Annual report pursuant to Section 13 and 15(d)


12 Months Ended
Mar. 31, 2019
Subsequent Events [Abstract]  



Management has evaluated events subsequent to March 31, 2019 through the date that the accompanying consolidated financial statements were filed with the Securities and Exchange Commission for transactions and other events which may require adjustment of and/or disclosure in such financial statements.


NIH Contract -- In May 2019, we invoiced NIH for $30,000 under the NCI grant and received that $30,000 amount.

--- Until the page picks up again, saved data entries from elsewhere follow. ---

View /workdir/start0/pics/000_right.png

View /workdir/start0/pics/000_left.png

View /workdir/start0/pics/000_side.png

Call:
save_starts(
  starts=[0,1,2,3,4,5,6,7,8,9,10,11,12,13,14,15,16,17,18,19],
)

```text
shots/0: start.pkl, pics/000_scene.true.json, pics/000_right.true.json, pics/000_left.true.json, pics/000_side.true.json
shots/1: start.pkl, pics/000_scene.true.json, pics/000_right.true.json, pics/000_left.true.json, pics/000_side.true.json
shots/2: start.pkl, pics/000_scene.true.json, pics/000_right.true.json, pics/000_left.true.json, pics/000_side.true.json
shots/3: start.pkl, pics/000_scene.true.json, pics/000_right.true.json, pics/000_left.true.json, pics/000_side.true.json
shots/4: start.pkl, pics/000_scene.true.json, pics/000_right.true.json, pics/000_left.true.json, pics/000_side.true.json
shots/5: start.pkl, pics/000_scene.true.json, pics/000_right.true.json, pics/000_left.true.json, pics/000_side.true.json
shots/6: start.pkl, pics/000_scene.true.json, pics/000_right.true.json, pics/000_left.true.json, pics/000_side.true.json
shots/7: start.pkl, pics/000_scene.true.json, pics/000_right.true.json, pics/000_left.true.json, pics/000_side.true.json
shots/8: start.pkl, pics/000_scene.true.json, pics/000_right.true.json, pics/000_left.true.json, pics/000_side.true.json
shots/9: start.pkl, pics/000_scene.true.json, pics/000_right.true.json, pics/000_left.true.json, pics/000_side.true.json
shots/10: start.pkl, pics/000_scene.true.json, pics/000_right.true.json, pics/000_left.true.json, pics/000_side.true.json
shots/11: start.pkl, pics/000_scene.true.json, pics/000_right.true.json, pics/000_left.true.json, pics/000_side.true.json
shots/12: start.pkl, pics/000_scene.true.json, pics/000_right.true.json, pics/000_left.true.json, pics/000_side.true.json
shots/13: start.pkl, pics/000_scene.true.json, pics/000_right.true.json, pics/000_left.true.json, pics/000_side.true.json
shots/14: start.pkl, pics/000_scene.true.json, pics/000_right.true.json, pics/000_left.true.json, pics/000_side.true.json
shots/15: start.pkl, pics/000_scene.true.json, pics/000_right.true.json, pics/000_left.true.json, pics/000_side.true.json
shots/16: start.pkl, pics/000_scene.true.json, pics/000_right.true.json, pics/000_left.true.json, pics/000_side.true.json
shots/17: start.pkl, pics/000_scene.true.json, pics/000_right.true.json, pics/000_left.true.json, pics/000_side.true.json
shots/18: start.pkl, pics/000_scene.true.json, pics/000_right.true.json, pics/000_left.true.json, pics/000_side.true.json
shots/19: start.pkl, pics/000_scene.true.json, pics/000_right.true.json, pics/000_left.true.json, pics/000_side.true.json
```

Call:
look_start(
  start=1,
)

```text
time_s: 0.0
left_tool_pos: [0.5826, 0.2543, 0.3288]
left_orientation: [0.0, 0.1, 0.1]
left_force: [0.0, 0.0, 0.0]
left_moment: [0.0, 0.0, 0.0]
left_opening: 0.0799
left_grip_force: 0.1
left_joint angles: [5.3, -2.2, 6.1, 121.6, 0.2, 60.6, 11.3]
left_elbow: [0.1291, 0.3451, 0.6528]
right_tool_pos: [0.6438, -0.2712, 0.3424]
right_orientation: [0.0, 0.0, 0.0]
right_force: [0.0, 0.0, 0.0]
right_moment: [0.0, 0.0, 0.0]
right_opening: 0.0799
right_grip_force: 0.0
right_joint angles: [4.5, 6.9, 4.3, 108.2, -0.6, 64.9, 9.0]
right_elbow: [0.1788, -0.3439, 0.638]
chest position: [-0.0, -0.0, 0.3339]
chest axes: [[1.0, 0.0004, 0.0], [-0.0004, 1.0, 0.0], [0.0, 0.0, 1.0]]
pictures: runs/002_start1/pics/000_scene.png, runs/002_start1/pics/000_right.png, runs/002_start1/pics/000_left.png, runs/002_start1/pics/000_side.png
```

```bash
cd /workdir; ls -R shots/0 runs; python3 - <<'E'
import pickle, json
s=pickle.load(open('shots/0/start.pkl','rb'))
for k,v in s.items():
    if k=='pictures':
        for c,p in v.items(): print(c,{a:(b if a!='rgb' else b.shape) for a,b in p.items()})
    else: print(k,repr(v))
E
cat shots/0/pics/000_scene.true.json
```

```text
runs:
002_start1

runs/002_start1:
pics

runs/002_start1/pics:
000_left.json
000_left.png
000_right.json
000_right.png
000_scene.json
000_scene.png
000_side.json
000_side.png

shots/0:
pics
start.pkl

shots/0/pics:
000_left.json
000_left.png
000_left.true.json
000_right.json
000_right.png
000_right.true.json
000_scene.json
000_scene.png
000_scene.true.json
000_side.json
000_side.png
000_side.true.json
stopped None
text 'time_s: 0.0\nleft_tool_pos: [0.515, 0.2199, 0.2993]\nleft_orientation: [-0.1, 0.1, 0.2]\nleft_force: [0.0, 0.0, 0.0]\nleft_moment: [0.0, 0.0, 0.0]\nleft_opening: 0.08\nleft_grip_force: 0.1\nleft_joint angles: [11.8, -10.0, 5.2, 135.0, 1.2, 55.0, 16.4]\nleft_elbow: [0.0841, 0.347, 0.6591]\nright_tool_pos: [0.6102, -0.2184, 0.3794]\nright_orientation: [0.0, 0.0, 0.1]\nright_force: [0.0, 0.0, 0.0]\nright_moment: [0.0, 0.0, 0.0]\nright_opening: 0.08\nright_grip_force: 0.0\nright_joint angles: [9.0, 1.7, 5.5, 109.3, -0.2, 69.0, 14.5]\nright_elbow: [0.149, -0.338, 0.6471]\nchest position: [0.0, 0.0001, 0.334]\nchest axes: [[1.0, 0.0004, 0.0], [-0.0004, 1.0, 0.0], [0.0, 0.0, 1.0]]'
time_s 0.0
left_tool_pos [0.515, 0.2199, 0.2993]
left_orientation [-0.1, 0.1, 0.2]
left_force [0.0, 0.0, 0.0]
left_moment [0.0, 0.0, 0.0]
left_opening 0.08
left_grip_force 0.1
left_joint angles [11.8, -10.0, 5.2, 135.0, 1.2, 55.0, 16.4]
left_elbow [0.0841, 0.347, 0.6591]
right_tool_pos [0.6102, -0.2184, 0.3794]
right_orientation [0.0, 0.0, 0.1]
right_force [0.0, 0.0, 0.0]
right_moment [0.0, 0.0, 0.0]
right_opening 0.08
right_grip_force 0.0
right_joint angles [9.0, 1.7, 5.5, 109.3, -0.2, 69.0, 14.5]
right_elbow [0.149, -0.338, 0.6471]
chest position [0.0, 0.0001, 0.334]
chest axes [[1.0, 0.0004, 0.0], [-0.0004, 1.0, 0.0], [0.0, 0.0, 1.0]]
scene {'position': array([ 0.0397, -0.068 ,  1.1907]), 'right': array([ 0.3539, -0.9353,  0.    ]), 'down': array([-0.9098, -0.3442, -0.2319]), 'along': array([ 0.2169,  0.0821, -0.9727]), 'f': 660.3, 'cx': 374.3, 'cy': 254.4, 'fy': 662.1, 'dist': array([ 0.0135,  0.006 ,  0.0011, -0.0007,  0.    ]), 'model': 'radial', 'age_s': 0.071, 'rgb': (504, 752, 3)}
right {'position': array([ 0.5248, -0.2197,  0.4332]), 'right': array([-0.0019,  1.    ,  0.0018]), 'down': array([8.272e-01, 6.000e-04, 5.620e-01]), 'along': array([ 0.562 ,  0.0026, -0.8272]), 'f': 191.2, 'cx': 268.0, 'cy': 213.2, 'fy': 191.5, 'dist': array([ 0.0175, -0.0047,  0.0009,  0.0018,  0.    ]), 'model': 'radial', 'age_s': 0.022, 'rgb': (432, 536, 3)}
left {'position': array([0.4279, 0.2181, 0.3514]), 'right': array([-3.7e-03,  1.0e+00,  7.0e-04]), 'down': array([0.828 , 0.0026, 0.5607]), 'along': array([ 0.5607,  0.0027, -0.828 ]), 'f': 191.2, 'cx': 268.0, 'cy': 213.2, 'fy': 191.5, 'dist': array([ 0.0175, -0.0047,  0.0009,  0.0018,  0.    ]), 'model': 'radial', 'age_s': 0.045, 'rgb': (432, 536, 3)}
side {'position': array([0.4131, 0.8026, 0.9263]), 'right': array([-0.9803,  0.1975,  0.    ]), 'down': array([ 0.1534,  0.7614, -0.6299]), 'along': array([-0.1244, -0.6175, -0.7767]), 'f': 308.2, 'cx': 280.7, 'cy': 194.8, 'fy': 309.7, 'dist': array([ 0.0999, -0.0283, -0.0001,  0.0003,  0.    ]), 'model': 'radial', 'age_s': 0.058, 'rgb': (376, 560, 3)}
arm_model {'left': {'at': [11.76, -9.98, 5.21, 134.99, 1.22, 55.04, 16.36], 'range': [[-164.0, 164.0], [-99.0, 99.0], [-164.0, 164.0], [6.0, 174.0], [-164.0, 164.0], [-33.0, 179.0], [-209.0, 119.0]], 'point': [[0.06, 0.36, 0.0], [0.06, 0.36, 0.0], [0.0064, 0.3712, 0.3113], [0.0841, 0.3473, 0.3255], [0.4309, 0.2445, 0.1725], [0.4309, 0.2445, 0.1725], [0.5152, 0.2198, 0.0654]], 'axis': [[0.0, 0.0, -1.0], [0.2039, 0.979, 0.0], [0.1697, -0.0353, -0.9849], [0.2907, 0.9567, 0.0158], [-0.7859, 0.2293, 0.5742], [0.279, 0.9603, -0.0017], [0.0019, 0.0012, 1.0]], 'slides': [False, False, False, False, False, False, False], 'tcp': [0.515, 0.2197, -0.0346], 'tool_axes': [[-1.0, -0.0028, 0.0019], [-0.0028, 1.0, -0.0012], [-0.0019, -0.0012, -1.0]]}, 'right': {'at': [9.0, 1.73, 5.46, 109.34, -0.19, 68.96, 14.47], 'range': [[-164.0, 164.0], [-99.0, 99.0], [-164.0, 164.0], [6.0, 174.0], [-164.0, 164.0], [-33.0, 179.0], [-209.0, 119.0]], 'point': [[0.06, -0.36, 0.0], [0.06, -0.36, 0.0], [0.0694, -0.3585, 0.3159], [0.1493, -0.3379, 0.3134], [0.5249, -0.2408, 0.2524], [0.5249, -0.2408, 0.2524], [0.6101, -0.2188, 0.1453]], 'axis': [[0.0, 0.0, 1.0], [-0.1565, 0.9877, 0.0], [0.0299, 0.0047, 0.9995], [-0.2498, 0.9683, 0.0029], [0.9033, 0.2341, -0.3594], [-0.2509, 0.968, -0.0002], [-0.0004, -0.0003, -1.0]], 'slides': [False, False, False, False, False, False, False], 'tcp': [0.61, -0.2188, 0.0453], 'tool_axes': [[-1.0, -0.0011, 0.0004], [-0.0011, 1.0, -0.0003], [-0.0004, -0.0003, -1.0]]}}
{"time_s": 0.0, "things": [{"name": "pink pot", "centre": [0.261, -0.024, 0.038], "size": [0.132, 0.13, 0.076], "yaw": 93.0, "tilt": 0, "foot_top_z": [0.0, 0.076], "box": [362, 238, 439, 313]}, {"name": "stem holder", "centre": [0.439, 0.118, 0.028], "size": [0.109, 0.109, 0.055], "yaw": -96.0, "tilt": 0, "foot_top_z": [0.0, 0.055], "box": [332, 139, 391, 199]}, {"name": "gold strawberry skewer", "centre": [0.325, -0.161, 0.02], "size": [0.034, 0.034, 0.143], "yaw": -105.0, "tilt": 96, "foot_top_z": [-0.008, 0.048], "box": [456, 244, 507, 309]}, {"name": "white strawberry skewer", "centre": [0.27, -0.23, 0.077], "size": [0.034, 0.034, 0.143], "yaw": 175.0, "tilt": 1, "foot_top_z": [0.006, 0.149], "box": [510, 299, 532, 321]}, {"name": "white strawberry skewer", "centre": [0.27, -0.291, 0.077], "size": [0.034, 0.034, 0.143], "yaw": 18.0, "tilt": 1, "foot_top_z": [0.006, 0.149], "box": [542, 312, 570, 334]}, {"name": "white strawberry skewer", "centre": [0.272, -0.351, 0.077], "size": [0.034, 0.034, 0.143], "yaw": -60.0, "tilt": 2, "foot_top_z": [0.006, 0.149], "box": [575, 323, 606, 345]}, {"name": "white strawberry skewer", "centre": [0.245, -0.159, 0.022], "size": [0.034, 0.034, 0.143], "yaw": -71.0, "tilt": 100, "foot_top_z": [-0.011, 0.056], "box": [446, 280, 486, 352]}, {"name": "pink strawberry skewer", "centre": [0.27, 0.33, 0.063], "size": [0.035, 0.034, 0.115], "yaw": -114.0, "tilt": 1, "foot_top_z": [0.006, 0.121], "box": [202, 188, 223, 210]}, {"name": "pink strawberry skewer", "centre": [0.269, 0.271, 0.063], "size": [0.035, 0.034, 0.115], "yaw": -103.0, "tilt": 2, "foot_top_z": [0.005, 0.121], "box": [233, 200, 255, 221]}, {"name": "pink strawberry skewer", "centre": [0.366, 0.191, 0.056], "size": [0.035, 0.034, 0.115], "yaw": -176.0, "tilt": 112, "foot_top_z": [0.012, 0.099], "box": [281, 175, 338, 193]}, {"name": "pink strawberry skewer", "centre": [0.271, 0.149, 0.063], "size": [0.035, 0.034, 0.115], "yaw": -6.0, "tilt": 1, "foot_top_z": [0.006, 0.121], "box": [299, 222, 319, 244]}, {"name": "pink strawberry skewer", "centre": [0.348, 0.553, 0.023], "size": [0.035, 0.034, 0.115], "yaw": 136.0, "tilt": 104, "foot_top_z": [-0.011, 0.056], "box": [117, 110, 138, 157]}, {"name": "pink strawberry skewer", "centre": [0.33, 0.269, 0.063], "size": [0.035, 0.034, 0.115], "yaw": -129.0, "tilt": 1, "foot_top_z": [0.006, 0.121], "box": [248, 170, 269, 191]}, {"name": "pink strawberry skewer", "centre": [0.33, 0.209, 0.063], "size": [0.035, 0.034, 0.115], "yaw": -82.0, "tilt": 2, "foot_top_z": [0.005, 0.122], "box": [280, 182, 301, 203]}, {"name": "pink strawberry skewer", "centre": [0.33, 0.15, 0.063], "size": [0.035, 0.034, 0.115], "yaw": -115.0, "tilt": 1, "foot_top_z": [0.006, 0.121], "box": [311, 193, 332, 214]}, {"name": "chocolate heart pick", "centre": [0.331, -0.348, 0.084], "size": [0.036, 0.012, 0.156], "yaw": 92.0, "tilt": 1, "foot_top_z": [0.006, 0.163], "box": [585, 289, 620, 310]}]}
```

Restricted Stock Unit (“RSU”) Grants and Issuances – In April 2019, per the 2012 Non-Employee Directors Compensation Program (the “2012 Program”), we issued additional RSUs of $35,000 in value to each of our independent directors as the stock-based compensation element of their overall directors’ compensation for the fiscal year ending March 31, 2020. Those grants were based on the closing price on the one business day prior to the grant date. That price was $0.95 per share for the RSU calculations. Therefore, a 36,842 RSUs were issued to each of our five independent directors, or a total of 184,210 RSUs. All of those RSUs will vest ratably on June 30, 2019, September 30, 2019, December 31, 2019 and March 31, 2020.


In June 2019 under the above noted vesting program, 46,053 RSUs held by our outside directors were exchanged into the same number of shares of our common stock. As four of our five independent directors elected to return 40% of their RSUs in exchange for cash in order to pay their withholding taxes on the share issuances, 14,737 of the RSUs were cancelled and we paid $5,453 in cash to those independent directors.


In April 2019, 46,125 RSUs held by our executives were exchanged into the same number of shares of our common stock. As our executives elected to net settle a portion of their RSUs in exchange for the Company paying the related withholding taxes on the share issuance, 34,174 of the RSUs were cancelled, and we issued a net 21,701 shares to our executives.


ATM Sales - Subsequent to March 31, 2019, we sold 46,300 shares of our common stock under our Common Stock Sales Agreement with H.C. Wainwright (see Note 6) and from those sales raised net proceeds of $36,622 (after deducting $1,141 in commissions to H.C. Wainwright and $266 in other offering expenses), at an average price of $0.79 per share of net proceeds.


Convertible Notes – In May 2019, we executed an agreement with the holders of the outstanding Convertible Notes to reduce the conversion price on the Convertible Notes to $0.68 per share. Also in May 2019, we made a partial principal payment of $100,000 in aggregate on the outstanding Convertible Notes. As the Convertible Notes are due on July 1, 2019, we plan to either repay the Convertible Notes with cash or to satisfy some or all of the indebtedness through share conversions (see Note 4).


Strategic Cross-License Agreement – On June 30, 2019, we entered into a strategic joint cross-licensing agreement with SeaStar Medical, Inc. (“SeaStar”) to jointly develop our and SeaStar’s respective combined medical devices to address the care and management of critically ill patients. Dr. Charles J. Fisher, Jr., our Chairman of the Board, is also the Executive Chairman and CEO of SeaStar.